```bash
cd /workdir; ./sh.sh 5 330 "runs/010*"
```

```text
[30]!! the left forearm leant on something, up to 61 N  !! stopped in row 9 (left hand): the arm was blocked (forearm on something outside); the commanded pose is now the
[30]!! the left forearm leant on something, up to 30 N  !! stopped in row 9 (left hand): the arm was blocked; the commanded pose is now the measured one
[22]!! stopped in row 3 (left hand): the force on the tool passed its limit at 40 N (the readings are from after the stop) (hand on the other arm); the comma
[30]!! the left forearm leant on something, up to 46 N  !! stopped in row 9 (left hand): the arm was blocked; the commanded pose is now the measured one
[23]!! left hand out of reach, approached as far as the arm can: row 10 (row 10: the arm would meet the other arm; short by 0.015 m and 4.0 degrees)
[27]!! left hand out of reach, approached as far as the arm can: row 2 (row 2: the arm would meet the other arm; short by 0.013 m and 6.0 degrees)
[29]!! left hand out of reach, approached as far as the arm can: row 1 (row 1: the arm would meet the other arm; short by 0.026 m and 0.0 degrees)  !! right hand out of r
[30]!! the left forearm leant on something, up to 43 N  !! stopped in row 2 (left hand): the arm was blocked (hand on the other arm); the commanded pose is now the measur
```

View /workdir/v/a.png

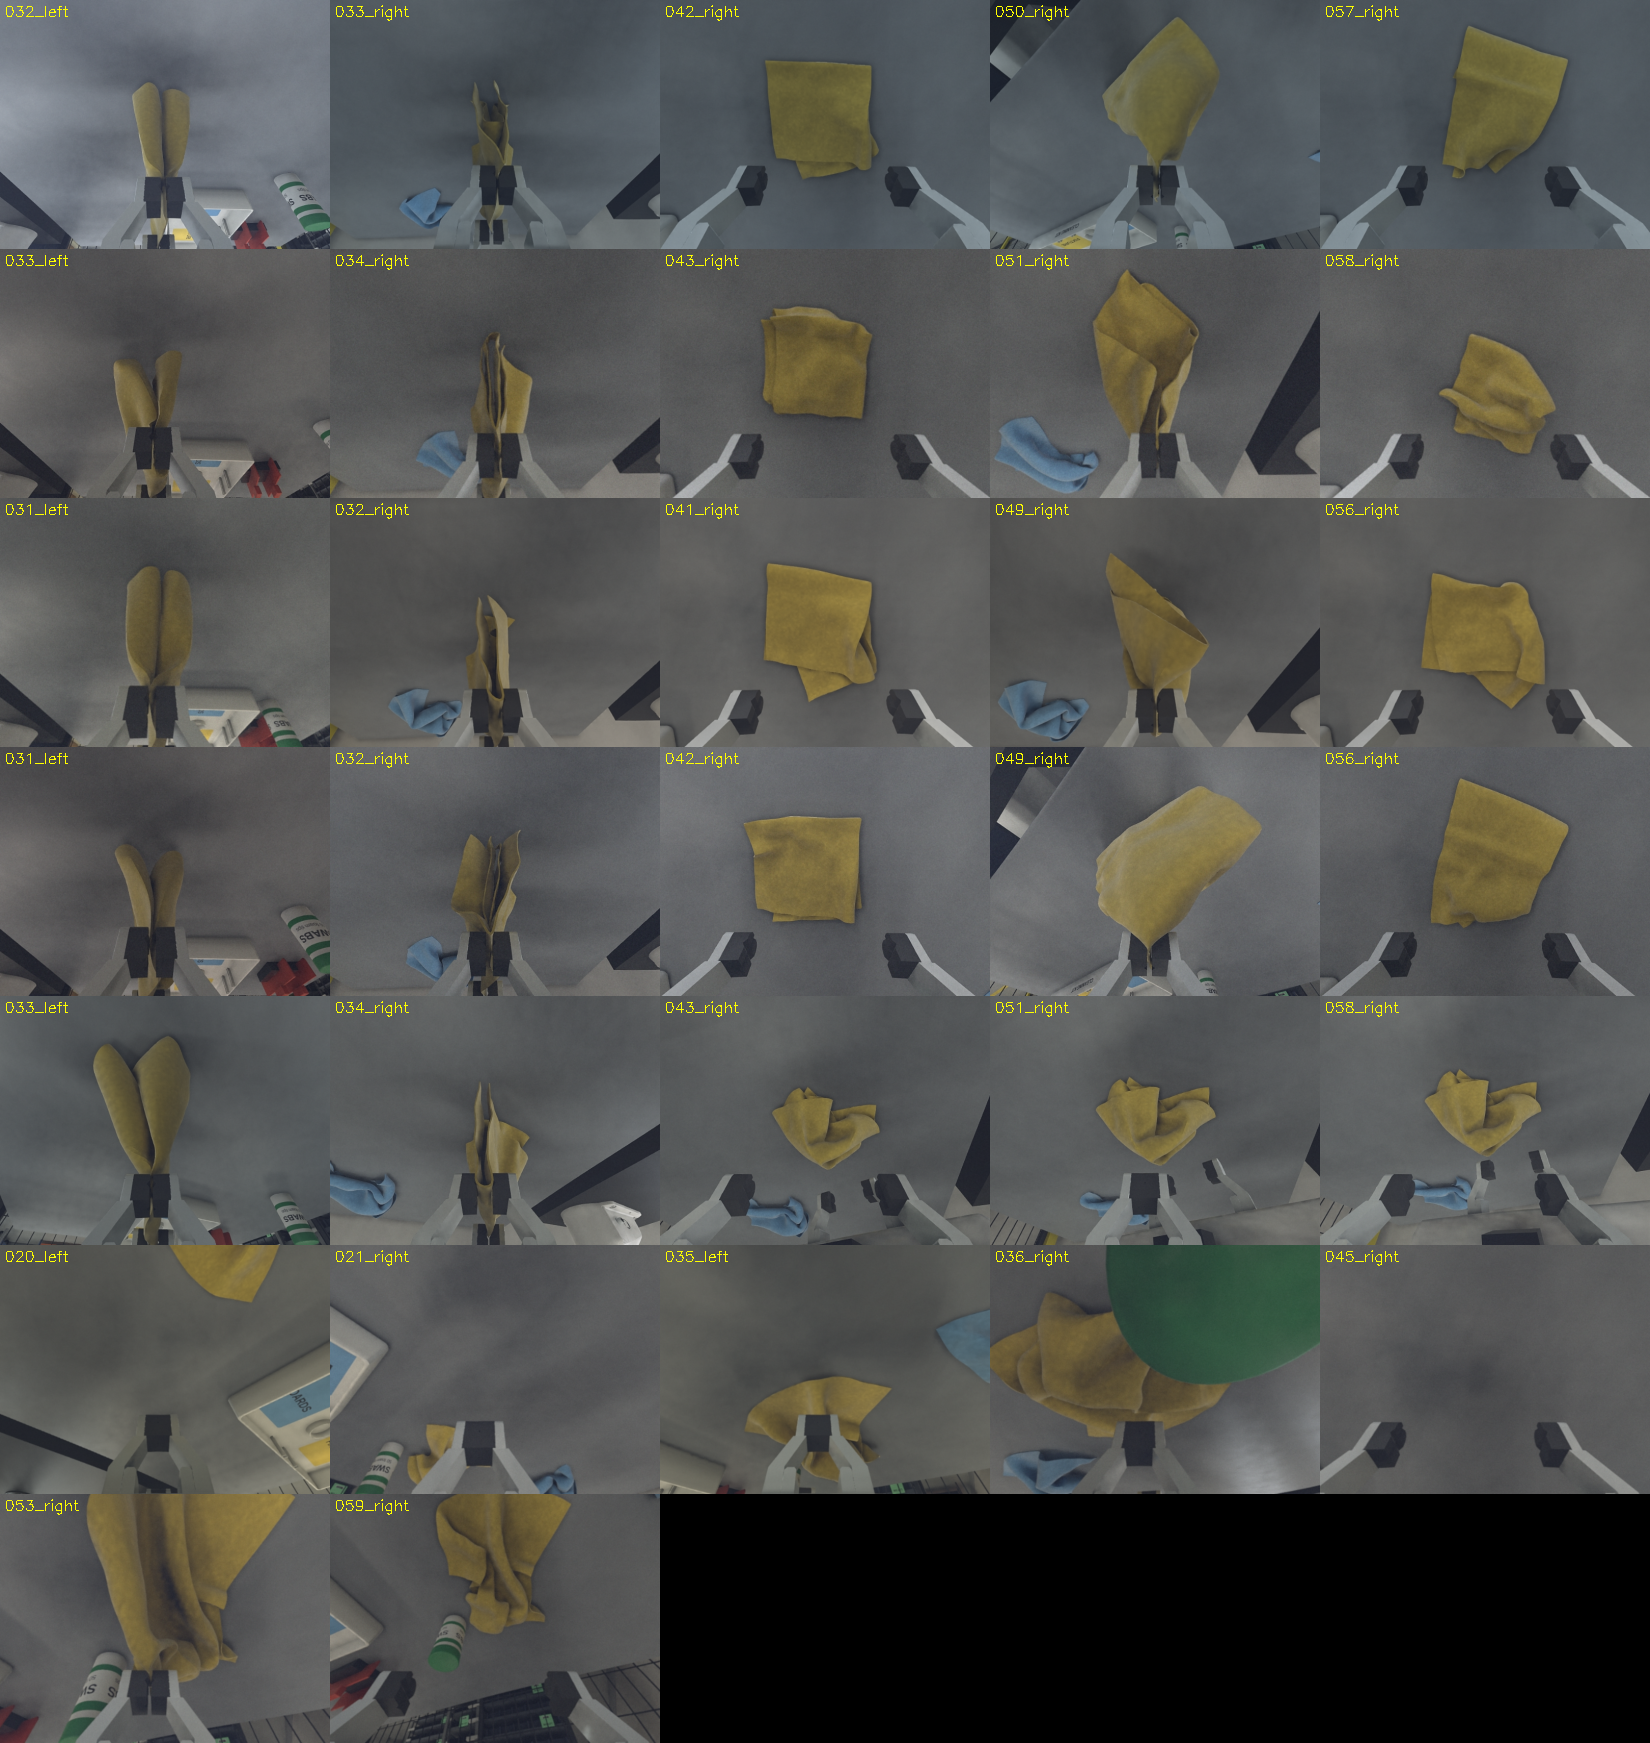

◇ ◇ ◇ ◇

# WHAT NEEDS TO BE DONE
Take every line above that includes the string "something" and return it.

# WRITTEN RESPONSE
[30]!! the left forearm leant on something, up to 61 N  !! stopped in row 9 (left hand): the arm was blocked (forearm on something outside); the commanded pose is now the
[30]!! the left forearm leant on something, up to 30 N  !! stopped in row 9 (left hand): the arm was blocked; the commanded pose is now the measured one
[30]!! the left forearm leant on something, up to 46 N  !! stopped in row 9 (left hand): the arm was blocked; the commanded pose is now the measured one
[30]!! the left forearm leant on something, up to 43 N  !! stopped in row 2 (left hand): the arm was blocked (hand on the other arm); the commanded pose is now the measur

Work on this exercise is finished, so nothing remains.